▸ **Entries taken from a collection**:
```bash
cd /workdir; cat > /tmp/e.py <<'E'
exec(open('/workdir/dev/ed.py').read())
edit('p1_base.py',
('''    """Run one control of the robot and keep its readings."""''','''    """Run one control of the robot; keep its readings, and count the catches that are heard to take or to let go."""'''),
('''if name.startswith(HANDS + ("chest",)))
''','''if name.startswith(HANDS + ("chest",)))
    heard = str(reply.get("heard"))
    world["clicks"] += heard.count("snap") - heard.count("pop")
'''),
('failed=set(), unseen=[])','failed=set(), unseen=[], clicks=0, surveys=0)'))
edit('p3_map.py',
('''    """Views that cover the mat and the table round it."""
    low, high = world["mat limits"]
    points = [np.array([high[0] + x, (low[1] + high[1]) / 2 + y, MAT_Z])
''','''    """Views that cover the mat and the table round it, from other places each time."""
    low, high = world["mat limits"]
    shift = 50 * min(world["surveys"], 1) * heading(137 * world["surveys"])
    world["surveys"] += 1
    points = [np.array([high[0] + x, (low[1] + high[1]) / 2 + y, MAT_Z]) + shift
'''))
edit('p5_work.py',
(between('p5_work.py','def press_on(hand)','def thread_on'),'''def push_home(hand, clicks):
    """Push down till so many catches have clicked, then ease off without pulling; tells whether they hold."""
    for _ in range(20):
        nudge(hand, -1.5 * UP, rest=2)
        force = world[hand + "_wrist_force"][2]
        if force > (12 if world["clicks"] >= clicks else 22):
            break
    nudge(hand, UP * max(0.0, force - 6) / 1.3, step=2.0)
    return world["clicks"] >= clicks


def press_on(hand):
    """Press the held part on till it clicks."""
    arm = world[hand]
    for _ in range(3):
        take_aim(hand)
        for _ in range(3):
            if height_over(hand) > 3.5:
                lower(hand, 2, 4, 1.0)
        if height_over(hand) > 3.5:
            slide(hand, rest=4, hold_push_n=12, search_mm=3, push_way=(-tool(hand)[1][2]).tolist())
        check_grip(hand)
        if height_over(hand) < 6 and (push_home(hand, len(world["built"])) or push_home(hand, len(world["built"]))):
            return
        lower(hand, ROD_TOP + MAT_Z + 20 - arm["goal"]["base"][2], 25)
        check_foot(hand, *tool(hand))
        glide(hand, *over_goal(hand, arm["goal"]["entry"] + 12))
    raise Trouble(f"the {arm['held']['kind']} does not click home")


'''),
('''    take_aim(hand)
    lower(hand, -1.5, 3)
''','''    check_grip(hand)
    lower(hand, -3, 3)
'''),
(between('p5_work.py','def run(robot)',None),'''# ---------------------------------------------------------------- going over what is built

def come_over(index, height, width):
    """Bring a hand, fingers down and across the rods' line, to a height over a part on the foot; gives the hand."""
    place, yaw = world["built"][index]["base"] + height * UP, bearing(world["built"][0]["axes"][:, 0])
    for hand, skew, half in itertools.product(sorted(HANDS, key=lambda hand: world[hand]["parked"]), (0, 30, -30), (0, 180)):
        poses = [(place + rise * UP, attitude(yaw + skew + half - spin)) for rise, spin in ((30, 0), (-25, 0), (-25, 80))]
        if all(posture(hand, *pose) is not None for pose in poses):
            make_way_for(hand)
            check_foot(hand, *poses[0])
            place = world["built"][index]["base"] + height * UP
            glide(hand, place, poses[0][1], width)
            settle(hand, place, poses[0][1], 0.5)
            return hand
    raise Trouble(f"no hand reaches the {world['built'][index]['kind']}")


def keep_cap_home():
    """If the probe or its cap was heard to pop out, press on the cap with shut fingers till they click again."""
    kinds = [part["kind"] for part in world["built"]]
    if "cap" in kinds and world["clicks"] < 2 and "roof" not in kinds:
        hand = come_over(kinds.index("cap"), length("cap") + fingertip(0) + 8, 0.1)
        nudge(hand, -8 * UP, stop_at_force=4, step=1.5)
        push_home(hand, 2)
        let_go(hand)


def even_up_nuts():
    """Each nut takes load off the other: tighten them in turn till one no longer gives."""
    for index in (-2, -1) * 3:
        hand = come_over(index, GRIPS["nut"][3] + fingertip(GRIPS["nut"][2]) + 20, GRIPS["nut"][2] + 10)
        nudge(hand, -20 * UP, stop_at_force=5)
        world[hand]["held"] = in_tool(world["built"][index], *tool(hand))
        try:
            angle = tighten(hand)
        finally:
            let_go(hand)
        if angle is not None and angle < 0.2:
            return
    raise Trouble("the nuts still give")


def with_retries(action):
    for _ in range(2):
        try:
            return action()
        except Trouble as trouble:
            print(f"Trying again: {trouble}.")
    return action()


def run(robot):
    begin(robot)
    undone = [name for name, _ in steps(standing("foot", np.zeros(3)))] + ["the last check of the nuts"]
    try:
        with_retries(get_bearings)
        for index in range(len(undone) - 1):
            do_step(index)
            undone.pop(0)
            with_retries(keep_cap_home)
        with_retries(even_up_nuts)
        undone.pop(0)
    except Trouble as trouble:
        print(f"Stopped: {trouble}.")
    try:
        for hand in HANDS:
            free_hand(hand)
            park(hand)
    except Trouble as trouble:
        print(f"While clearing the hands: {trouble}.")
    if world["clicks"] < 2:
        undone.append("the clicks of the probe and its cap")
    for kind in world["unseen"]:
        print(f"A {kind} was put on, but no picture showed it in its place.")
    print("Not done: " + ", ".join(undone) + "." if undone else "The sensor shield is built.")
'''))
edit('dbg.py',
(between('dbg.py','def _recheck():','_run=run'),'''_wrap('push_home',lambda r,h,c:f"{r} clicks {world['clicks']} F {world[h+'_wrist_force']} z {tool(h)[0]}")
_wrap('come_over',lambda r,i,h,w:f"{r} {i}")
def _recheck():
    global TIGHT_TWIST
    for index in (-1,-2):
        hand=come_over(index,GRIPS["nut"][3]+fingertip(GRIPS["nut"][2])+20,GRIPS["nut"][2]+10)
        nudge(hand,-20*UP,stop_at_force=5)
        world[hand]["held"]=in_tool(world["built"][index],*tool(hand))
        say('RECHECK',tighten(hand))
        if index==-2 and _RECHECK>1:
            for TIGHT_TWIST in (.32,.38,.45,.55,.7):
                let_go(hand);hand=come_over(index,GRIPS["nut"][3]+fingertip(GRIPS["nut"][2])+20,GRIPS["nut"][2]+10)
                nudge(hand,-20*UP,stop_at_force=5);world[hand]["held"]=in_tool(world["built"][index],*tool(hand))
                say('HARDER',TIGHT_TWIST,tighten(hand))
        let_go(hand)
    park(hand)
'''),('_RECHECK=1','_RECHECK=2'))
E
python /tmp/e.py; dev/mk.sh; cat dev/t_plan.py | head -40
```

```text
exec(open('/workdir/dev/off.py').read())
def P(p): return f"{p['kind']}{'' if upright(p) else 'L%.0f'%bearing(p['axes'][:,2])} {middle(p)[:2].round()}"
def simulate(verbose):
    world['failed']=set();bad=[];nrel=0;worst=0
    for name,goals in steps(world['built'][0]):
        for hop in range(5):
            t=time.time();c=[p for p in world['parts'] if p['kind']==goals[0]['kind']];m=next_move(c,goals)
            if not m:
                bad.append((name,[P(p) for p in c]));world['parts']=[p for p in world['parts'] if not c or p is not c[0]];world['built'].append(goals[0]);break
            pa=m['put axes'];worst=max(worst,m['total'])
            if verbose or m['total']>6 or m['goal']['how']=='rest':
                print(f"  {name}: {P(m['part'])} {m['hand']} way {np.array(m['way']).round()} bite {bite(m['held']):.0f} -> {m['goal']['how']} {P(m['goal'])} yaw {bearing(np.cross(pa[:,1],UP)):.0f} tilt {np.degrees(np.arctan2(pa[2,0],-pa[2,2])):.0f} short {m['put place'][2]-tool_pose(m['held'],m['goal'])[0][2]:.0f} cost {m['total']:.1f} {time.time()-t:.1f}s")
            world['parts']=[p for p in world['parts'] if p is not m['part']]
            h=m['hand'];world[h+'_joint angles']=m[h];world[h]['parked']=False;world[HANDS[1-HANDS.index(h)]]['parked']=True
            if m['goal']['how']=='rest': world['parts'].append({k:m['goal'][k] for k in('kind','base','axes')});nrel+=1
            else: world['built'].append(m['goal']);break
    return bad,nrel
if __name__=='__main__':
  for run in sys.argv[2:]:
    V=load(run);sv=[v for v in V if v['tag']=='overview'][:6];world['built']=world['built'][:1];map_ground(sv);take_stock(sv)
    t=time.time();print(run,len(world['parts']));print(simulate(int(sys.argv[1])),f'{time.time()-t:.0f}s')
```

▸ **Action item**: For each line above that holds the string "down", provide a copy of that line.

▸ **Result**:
    """Push down till so many catches have clicked, then ease off without pulling; tells whether they hold."""
    """Bring a hand, fingers down and across the rods' line, to a height over a part on the foot; gives the hand."""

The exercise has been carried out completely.